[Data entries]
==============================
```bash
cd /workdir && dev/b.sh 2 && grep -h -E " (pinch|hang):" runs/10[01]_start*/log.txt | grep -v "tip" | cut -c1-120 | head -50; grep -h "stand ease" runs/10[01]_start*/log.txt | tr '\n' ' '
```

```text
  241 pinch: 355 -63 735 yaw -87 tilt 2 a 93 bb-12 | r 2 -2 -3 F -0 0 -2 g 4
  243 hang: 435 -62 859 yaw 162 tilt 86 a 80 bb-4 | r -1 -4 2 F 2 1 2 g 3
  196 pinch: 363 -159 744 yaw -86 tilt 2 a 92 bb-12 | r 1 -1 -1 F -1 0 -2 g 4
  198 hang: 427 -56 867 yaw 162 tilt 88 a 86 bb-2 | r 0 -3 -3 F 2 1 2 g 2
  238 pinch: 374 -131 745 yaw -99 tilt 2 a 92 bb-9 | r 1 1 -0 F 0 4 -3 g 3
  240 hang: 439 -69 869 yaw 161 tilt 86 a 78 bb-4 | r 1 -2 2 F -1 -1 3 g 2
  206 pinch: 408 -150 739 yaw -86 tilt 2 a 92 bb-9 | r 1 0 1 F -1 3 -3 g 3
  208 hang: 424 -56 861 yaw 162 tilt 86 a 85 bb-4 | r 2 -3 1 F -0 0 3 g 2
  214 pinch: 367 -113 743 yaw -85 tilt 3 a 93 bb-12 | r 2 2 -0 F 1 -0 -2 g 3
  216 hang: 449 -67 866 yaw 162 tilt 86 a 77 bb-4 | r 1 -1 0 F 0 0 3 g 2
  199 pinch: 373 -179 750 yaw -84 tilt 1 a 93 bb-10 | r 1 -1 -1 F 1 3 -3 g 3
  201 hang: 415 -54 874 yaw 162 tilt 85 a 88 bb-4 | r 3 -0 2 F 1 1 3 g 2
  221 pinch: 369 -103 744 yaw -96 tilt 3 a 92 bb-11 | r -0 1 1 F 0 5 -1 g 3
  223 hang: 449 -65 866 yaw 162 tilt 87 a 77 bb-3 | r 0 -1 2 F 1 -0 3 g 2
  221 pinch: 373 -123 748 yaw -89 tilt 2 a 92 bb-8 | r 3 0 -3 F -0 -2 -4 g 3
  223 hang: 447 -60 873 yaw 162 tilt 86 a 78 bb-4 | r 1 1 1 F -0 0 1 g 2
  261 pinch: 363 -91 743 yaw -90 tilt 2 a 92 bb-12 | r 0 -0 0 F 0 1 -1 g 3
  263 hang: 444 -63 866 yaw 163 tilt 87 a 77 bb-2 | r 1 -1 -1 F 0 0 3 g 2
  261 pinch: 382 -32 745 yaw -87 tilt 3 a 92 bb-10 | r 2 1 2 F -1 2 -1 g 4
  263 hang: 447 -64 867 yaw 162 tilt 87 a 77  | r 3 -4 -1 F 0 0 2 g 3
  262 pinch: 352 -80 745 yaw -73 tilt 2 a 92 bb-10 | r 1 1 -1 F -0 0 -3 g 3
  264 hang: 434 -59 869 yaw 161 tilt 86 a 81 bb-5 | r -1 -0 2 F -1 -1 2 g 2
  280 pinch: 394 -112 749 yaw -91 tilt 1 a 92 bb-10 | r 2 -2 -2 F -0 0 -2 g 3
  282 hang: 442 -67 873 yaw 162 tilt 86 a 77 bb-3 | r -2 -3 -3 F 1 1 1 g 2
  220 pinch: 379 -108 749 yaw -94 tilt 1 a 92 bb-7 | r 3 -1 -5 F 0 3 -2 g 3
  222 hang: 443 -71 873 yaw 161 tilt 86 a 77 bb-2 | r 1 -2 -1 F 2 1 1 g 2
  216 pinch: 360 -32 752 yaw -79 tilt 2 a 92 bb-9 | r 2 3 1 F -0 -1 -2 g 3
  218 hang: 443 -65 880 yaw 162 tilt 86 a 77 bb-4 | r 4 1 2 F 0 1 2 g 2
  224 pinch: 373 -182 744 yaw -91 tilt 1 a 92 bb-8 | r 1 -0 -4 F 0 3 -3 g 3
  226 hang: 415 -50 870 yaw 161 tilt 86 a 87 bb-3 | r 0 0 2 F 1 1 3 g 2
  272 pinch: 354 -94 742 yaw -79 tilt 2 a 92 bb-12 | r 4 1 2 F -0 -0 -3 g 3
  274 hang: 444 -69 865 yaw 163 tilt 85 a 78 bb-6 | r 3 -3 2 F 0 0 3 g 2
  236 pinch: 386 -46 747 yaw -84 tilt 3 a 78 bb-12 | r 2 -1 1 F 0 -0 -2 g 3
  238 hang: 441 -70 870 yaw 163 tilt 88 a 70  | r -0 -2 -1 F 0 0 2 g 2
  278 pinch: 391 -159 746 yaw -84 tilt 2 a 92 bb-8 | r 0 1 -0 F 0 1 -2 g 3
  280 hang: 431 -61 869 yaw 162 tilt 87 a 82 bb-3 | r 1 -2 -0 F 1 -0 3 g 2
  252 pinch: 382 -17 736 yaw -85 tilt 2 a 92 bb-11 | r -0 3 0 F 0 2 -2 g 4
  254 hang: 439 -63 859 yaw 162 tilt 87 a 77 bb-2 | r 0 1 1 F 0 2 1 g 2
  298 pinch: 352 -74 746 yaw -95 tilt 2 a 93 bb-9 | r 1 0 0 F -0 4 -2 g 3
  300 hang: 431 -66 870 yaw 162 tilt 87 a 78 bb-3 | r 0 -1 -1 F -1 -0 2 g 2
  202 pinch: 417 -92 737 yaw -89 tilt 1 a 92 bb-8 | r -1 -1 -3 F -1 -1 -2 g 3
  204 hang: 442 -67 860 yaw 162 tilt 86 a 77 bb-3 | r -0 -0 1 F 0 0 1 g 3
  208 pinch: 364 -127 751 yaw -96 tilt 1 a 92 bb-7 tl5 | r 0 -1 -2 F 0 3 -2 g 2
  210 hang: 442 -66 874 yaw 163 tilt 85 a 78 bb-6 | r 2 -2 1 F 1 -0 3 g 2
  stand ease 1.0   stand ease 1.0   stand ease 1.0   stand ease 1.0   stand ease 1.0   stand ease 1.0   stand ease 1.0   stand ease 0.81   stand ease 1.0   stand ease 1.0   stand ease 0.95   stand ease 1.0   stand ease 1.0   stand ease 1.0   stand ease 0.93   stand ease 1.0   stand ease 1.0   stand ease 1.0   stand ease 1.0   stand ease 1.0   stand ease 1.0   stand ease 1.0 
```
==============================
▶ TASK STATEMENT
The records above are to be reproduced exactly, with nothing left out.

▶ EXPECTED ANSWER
```bash
cd /workdir && dev/b.sh 2 && grep -h -E " (pinch|hang):" runs/10[01]_start*/log.txt | grep -v "tip" | cut -c1-120 | head -50; grep -h "stand ease" runs/10[01]_start*/log.txt | tr '\n' ' '
```

```text
  241 pinch: 355 -63 735 yaw -87 tilt 2 a 93 bb-12 | r 2 -2 -3 F -0 0 -2 g 4
  243 hang: 435 -62 859 yaw 162 tilt 86 a 80 bb-4 | r -1 -4 2 F 2 1 2 g 3
  196 pinch: 363 -159 744 yaw -86 tilt 2 a 92 bb-12 | r 1 -1 -1 F -1 0 -2 g 4
  198 hang: 427 -56 867 yaw 162 tilt 88 a 86 bb-2 | r 0 -3 -3 F 2 1 2 g 2
  238 pinch: 374 -131 745 yaw -99 tilt 2 a 92 bb-9 | r 1 1 -0 F 0 4 -3 g 3
  240 hang: 439 -69 869 yaw 161 tilt 86 a 78 bb-4 | r 1 -2 2 F -1 -1 3 g 2
  206 pinch: 408 -150 739 yaw -86 tilt 2 a 92 bb-9 | r 1 0 1 F -1 3 -3 g 3
  208 hang: 424 -56 861 yaw 162 tilt 86 a 85 bb-4 | r 2 -3 1 F -0 0 3 g 2
  214 pinch: 367 -113 743 yaw -85 tilt 3 a 93 bb-12 | r 2 2 -0 F 1 -0 -2 g 3
  216 hang: 449 -67 866 yaw 162 tilt 86 a 77 bb-4 | r 1 -1 0 F 0 0 3 g 2
  199 pinch: 373 -179 750 yaw -84 tilt 1 a 93 bb-10 | r 1 -1 -1 F 1 3 -3 g 3
  201 hang: 415 -54 874 yaw 162 tilt 85 a 88 bb-4 | r 3 -0 2 F 1 1 3 g 2
  221 pinch: 369 -103 744 yaw -96 tilt 3 a 92 bb-11 | r -0 1 1 F 0 5 -1 g 3
  223 hang: 449 -65 866 yaw 162 tilt 87 a 77 bb-3 | r 0 -1 2 F 1 -0 3 g 2
  221 pinch: 373 -123 748 yaw -89 tilt 2 a 92 bb-8 | r 3 0 -3 F -0 -2 -4 g 3
  223 hang: 447 -60 873 yaw 162 tilt 86 a 78 bb-4 | r 1 1 1 F -0 0 1 g 2
  261 pinch: 363 -91 743 yaw -90 tilt 2 a 92 bb-12 | r 0 -0 0 F 0 1 -1 g 3
  263 hang: 444 -63 866 yaw 163 tilt 87 a 77 bb-2 | r 1 -1 -1 F 0 0 3 g 2
  261 pinch: 382 -32 745 yaw -87 tilt 3 a 92 bb-10 | r 2 1 2 F -1 2 -1 g 4
  263 hang: 447 -64 867 yaw 162 tilt 87 a 77  | r 3 -4 -1 F 0 0 2 g 3
  262 pinch: 352 -80 745 yaw -73 tilt 2 a 92 bb-10 | r 1 1 -1 F -0 0 -3 g 3
  264 hang: 434 -59 869 yaw 161 tilt 86 a 81 bb-5 | r -1 -0 2 F -1 -1 2 g 2
  280 pinch: 394 -112 749 yaw -91 tilt 1 a 92 bb-10 | r 2 -2 -2 F -0 0 -2 g 3
  282 hang: 442 -67 873 yaw 162 tilt 86 a 77 bb-3 | r -2 -3 -3 F 1 1 1 g 2
  220 pinch: 379 -108 749 yaw -94 tilt 1 a 92 bb-7 | r 3 -1 -5 F 0 3 -2 g 3
  222 hang: 443 -71 873 yaw 161 tilt 86 a 77 bb-2 | r 1 -2 -1 F 2 1 1 g 2
  216 pinch: 360 -32 752 yaw -79 tilt 2 a 92 bb-9 | r 2 3 1 F -0 -1 -2 g 3
  218 hang: 443 -65 880 yaw 162 tilt 86 a 77 bb-4 | r 4 1 2 F 0 1 2 g 2
  224 pinch: 373 -182 744 yaw -91 tilt 1 a 92 bb-8 | r 1 -0 -4 F 0 3 -3 g 3
  226 hang: 415 -50 870 yaw 161 tilt 86 a 87 bb-3 | r 0 0 2 F 1 1 3 g 2
  272 pinch: 354 -94 742 yaw -79 tilt 2 a 92 bb-12 | r 4 1 2 F -0 -0 -3 g 3
  274 hang: 444 -69 865 yaw 163 tilt 85 a 78 bb-6 | r 3 -3 2 F 0 0 3 g 2
  236 pinch: 386 -46 747 yaw -84 tilt 3 a 78 bb-12 | r 2 -1 1 F 0 -0 -2 g 3
  238 hang: 441 -70 870 yaw 163 tilt 88 a 70  | r -0 -2 -1 F 0 0 2 g 2
  278 pinch: 391 -159 746 yaw -84 tilt 2 a 92 bb-8 | r 0 1 -0 F 0 1 -2 g 3
  280 hang: 431 -61 869 yaw 162 tilt 87 a 82 bb-3 | r 1 -2 -0 F 1 -0 3 g 2
  252 pinch: 382 -17 736 yaw -85 tilt 2 a 92 bb-11 | r -0 3 0 F 0 2 -2 g 4
  254 hang: 439 -63 859 yaw 162 tilt 87 a 77 bb-2 | r 0 1 1 F 0 2 1 g 2
  298 pinch: 352 -74 746 yaw -95 tilt 2 a 93 bb-9 | r 1 0 0 F -0 4 -2 g 3
  300 hang: 431 -66 870 yaw 162 tilt 87 a 78 bb-3 | r 0 -1 -1 F -1 -0 2 g 2
  202 pinch: 417 -92 737 yaw -89 tilt 1 a 92 bb-8 | r -1 -1 -3 F -1 -1 -2 g 3
  204 hang: 442 -67 860 yaw 162 tilt 86 a 77 bb-3 | r -0 -0 1 F 0 0 1 g 3
  208 pinch: 364 -127 751 yaw -96 tilt 1 a 92 bb-7 tl5 | r 0 -1 -2 F 0 3 -2 g 2
  210 hang: 442 -66 874 yaw 163 tilt 85 a 78 bb-6 | r 2 -2 1 F 1 -0 3 g 2
  stand ease 1.0   stand ease 1.0   stand ease 1.0   stand ease 1.0   stand ease 1.0   stand ease 1.0   stand ease 1.0   stand ease 0.81   stand ease 1.0   stand ease 1.0   stand ease 0.95   stand ease 1.0   stand ease 1.0   stand ease 1.0   stand ease 0.93   stand ease 1.0   stand ease 1.0   stand ease 1.0   stand ease 1.0   stand ease 1.0   stand ease 1.0   stand ease 1.0 
```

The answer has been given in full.